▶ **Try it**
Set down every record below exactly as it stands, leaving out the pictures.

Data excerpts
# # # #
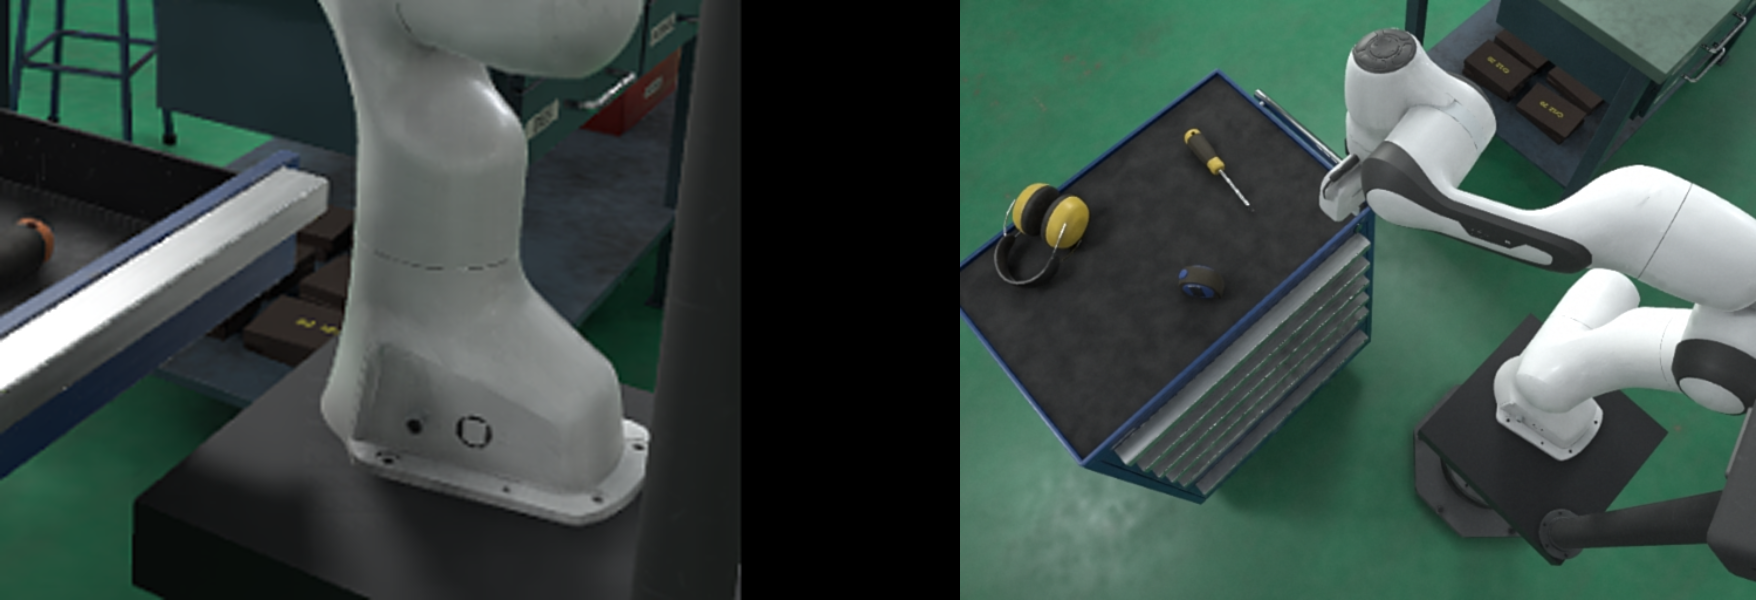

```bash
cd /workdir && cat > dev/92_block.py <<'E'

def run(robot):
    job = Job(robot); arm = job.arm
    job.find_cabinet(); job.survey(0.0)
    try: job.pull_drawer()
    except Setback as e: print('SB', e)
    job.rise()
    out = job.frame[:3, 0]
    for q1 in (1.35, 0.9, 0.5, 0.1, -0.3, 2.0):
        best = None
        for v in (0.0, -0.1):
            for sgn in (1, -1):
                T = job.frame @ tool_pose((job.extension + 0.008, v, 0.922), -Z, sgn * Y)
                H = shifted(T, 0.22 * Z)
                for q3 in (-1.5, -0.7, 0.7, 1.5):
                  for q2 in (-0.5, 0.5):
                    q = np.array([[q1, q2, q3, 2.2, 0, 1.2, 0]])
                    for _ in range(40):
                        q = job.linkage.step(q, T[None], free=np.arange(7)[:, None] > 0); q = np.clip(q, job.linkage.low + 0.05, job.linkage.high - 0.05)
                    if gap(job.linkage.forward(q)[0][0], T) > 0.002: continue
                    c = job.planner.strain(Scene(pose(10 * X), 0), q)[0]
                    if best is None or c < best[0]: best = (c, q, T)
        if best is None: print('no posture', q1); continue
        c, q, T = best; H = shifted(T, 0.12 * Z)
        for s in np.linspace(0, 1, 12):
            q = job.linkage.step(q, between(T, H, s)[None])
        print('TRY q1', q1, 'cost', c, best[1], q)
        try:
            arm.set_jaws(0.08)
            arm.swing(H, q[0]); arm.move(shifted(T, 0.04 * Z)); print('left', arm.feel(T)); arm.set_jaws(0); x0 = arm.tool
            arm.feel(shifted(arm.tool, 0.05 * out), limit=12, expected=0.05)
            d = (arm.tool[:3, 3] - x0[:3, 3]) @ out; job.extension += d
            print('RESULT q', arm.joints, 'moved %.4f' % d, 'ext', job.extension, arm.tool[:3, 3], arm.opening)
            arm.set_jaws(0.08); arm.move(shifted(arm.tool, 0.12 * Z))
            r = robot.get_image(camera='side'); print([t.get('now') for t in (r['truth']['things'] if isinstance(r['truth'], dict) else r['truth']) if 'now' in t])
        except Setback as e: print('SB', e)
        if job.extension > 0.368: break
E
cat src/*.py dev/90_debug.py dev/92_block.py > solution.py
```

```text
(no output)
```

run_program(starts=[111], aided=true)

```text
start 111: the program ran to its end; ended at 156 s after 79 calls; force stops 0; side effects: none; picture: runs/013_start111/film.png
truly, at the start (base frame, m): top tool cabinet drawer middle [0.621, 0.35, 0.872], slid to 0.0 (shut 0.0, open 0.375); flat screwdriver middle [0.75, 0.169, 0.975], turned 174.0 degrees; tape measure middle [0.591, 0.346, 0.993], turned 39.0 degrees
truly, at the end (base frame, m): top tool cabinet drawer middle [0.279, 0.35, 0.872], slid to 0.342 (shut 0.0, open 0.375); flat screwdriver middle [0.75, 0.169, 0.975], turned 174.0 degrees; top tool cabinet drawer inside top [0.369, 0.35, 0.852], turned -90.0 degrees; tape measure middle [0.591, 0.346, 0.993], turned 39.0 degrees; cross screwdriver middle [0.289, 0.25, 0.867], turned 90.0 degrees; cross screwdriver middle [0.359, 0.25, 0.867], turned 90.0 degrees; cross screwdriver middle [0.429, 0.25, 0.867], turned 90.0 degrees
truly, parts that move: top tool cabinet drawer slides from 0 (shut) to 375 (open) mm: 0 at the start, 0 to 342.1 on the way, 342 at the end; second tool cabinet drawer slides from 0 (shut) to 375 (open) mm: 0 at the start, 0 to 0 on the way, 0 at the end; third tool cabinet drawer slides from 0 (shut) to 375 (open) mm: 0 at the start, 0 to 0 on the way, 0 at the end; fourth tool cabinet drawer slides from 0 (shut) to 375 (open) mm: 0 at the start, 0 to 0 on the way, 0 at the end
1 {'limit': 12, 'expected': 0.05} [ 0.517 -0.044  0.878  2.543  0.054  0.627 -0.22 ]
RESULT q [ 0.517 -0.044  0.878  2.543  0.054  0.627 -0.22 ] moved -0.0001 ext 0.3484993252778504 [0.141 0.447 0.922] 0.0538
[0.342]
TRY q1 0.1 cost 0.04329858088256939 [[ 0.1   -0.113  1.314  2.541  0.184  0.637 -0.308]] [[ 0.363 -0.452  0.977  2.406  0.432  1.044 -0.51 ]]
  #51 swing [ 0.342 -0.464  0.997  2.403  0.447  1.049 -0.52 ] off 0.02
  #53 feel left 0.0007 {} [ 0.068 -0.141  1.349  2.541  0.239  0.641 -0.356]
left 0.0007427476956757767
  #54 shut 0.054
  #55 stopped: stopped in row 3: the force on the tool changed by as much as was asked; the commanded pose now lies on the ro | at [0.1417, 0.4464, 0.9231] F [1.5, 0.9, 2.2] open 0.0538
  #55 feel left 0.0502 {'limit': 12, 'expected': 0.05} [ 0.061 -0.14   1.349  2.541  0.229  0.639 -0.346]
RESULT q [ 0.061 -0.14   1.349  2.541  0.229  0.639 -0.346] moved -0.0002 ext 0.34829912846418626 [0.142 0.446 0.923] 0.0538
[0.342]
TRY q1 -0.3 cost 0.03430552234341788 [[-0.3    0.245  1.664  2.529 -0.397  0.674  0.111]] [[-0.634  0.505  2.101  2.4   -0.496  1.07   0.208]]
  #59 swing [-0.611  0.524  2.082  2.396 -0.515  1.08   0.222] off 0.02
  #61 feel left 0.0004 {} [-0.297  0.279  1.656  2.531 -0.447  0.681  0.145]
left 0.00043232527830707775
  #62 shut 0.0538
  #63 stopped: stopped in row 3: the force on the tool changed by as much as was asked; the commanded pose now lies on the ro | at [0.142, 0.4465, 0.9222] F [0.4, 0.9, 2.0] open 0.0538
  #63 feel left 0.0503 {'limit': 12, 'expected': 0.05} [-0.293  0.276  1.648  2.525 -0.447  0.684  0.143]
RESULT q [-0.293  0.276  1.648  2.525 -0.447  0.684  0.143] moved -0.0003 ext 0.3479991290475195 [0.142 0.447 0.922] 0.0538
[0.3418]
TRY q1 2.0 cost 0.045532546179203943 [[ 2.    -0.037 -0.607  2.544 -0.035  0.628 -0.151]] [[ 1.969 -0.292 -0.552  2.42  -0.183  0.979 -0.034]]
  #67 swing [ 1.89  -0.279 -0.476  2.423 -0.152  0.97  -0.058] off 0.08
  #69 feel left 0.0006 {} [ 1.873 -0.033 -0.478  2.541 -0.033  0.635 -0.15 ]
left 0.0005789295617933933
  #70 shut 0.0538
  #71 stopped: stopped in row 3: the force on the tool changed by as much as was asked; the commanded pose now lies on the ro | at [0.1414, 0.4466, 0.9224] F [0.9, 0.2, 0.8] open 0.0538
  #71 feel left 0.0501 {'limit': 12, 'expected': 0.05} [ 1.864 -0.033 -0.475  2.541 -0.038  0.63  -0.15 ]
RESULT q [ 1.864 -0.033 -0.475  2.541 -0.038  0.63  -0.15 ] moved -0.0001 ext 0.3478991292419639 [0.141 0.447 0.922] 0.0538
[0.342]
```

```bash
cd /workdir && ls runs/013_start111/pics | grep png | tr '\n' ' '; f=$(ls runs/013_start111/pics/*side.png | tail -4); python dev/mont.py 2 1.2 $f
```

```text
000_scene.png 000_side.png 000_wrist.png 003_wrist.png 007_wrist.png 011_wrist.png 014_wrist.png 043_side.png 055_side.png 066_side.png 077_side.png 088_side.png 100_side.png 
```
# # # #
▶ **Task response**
```bash
cd /workdir && cat > dev/92_block.py <<'E'

def run(robot):
    job = Job(robot); arm = job.arm
    job.find_cabinet(); job.survey(0.0)
    try: job.pull_drawer()
    except Setback as e: print('SB', e)
    job.rise()
    out = job.frame[:3, 0]
    for q1 in (1.35, 0.9, 0.5, 0.1, -0.3, 2.0):
        best = None
        for v in (0.0, -0.1):
            for sgn in (1, -1):
                T = job.frame @ tool_pose((job.extension + 0.008, v, 0.922), -Z, sgn * Y)
                H = shifted(T, 0.22 * Z)
                for q3 in (-1.5, -0.7, 0.7, 1.5):
                  for q2 in (-0.5, 0.5):
                    q = np.array([[q1, q2, q3, 2.2, 0, 1.2, 0]])
                    for _ in range(40):
                        q = job.linkage.step(q, T[None], free=np.arange(7)[:, None] > 0); q = np.clip(q, job.linkage.low + 0.05, job.linkage.high - 0.05)
                    if gap(job.linkage.forward(q)[0][0], T) > 0.002: continue
                    c = job.planner.strain(Scene(pose(10 * X), 0), q)[0]
                    if best is None or c < best[0]: best = (c, q, T)
        if best is None: print('no posture', q1); continue
        c, q, T = best; H = shifted(T, 0.12 * Z)
        for s in np.linspace(0, 1, 12):
            q = job.linkage.step(q, between(T, H, s)[None])
        print('TRY q1', q1, 'cost', c, best[1], q)
        try:
            arm.set_jaws(0.08)
            arm.swing(H, q[0]); arm.move(shifted(T, 0.04 * Z)); print('left', arm.feel(T)); arm.set_jaws(0); x0 = arm.tool
            arm.feel(shifted(arm.tool, 0.05 * out), limit=12, expected=0.05)
            d = (arm.tool[:3, 3] - x0[:3, 3]) @ out; job.extension += d
            print('RESULT q', arm.joints, 'moved %.4f' % d, 'ext', job.extension, arm.tool[:3, 3], arm.opening)
            arm.set_jaws(0.08); arm.move(shifted(arm.tool, 0.12 * Z))
            r = robot.get_image(camera='side'); print([t.get('now') for t in (r['truth']['things'] if isinstance(r['truth'], dict) else r['truth']) if 'now' in t])
        except Setback as e: print('SB', e)
        if job.extension > 0.368: break
E
cat src/*.py dev/90_debug.py dev/92_block.py > solution.py
```

```text
(no output)
```

run_program(starts=[111], aided=true)

```text
start 111: the program ran to its end; ended at 156 s after 79 calls; force stops 0; side effects: none; picture: runs/013_start111/film.png
truly, at the start (base frame, m): top tool cabinet drawer middle [0.621, 0.35, 0.872], slid to 0.0 (shut 0.0, open 0.375); flat screwdriver middle [0.75, 0.169, 0.975], turned 174.0 degrees; tape measure middle [0.591, 0.346, 0.993], turned 39.0 degrees
truly, at the end (base frame, m): top tool cabinet drawer middle [0.279, 0.35, 0.872], slid to 0.342 (shut 0.0, open 0.375); flat screwdriver middle [0.75, 0.169, 0.975], turned 174.0 degrees; top tool cabinet drawer inside top [0.369, 0.35, 0.852], turned -90.0 degrees; tape measure middle [0.591, 0.346, 0.993], turned 39.0 degrees; cross screwdriver middle [0.289, 0.25, 0.867], turned 90.0 degrees; cross screwdriver middle [0.359, 0.25, 0.867], turned 90.0 degrees; cross screwdriver middle [0.429, 0.25, 0.867], turned 90.0 degrees
truly, parts that move: top tool cabinet drawer slides from 0 (shut) to 375 (open) mm: 0 at the start, 0 to 342.1 on the way, 342 at the end; second tool cabinet drawer slides from 0 (shut) to 375 (open) mm: 0 at the start, 0 to 0 on the way, 0 at the end; third tool cabinet drawer slides from 0 (shut) to 375 (open) mm: 0 at the start, 0 to 0 on the way, 0 at the end; fourth tool cabinet drawer slides from 0 (shut) to 375 (open) mm: 0 at the start, 0 to 0 on the way, 0 at the end
1 {'limit': 12, 'expected': 0.05} [ 0.517 -0.044  0.878  2.543  0.054  0.627 -0.22 ]
RESULT q [ 0.517 -0.044  0.878  2.543  0.054  0.627 -0.22 ] moved -0.0001 ext 0.3484993252778504 [0.141 0.447 0.922] 0.0538
[0.342]
TRY q1 0.1 cost 0.04329858088256939 [[ 0.1   -0.113  1.314  2.541  0.184  0.637 -0.308]] [[ 0.363 -0.452  0.977  2.406  0.432  1.044 -0.51 ]]
  #51 swing [ 0.342 -0.464  0.997  2.403  0.447  1.049 -0.52 ] off 0.02
  #53 feel left 0.0007 {} [ 0.068 -0.141  1.349  2.541  0.239  0.641 -0.356]
left 0.0007427476956757767
  #54 shut 0.054
  #55 stopped: stopped in row 3: the force on the tool changed by as much as was asked; the commanded pose now lies on the ro | at [0.1417, 0.4464, 0.9231] F [1.5, 0.9, 2.2] open 0.0538
  #55 feel left 0.0502 {'limit': 12, 'expected': 0.05} [ 0.061 -0.14   1.349  2.541  0.229  0.639 -0.346]
RESULT q [ 0.061 -0.14   1.349  2.541  0.229  0.639 -0.346] moved -0.0002 ext 0.34829912846418626 [0.142 0.446 0.923] 0.0538
[0.342]
TRY q1 -0.3 cost 0.03430552234341788 [[-0.3    0.245  1.664  2.529 -0.397  0.674  0.111]] [[-0.634  0.505  2.101  2.4   -0.496  1.07   0.208]]
  #59 swing [-0.611  0.524  2.082  2.396 -0.515  1.08   0.222] off 0.02
  #61 feel left 0.0004 {} [-0.297  0.279  1.656  2.531 -0.447  0.681  0.145]
left 0.00043232527830707775
  #62 shut 0.0538
  #63 stopped: stopped in row 3: the force on the tool changed by as much as was asked; the commanded pose now lies on the ro | at [0.142, 0.4465, 0.9222] F [0.4, 0.9, 2.0] open 0.0538
  #63 feel left 0.0503 {'limit': 12, 'expected': 0.05} [-0.293  0.276  1.648  2.525 -0.447  0.684  0.143]
RESULT q [-0.293  0.276  1.648  2.525 -0.447  0.684  0.143] moved -0.0003 ext 0.3479991290475195 [0.142 0.447 0.922] 0.0538
[0.3418]
TRY q1 2.0 cost 0.045532546179203943 [[ 2.    -0.037 -0.607  2.544 -0.035  0.628 -0.151]] [[ 1.969 -0.292 -0.552  2.42  -0.183  0.979 -0.034]]
  #67 swing [ 1.89  -0.279 -0.476  2.423 -0.152  0.97  -0.058] off 0.08
  #69 feel left 0.0006 {} [ 1.873 -0.033 -0.478  2.541 -0.033  0.635 -0.15 ]
left 0.0005789295617933933
  #70 shut 0.0538
  #71 stopped: stopped in row 3: the force on the tool changed by as much as was asked; the commanded pose now lies on the ro | at [0.1414, 0.4466, 0.9224] F [0.9, 0.2, 0.8] open 0.0538
  #71 feel left 0.0501 {'limit': 12, 'expected': 0.05} [ 1.864 -0.033 -0.475  2.541 -0.038  0.63  -0.15 ]
RESULT q [ 1.864 -0.033 -0.475  2.541 -0.038  0.63  -0.15 ] moved -0.0001 ext 0.3478991292419639 [0.141 0.447 0.922] 0.0538
[0.342]
```

```bash
cd /workdir && ls runs/013_start111/pics | grep png | tr '\n' ' '; f=$(ls runs/013_start111/pics/*side.png | tail -4); python dev/mont.py 2 1.2 $f
```

```text
000_scene.png 000_side.png 000_wrist.png 003_wrist.png 007_wrist.png 011_wrist.png 014_wrist.png 043_side.png 055_side.png 066_side.png 077_side.png 088_side.png 100_side.png 
```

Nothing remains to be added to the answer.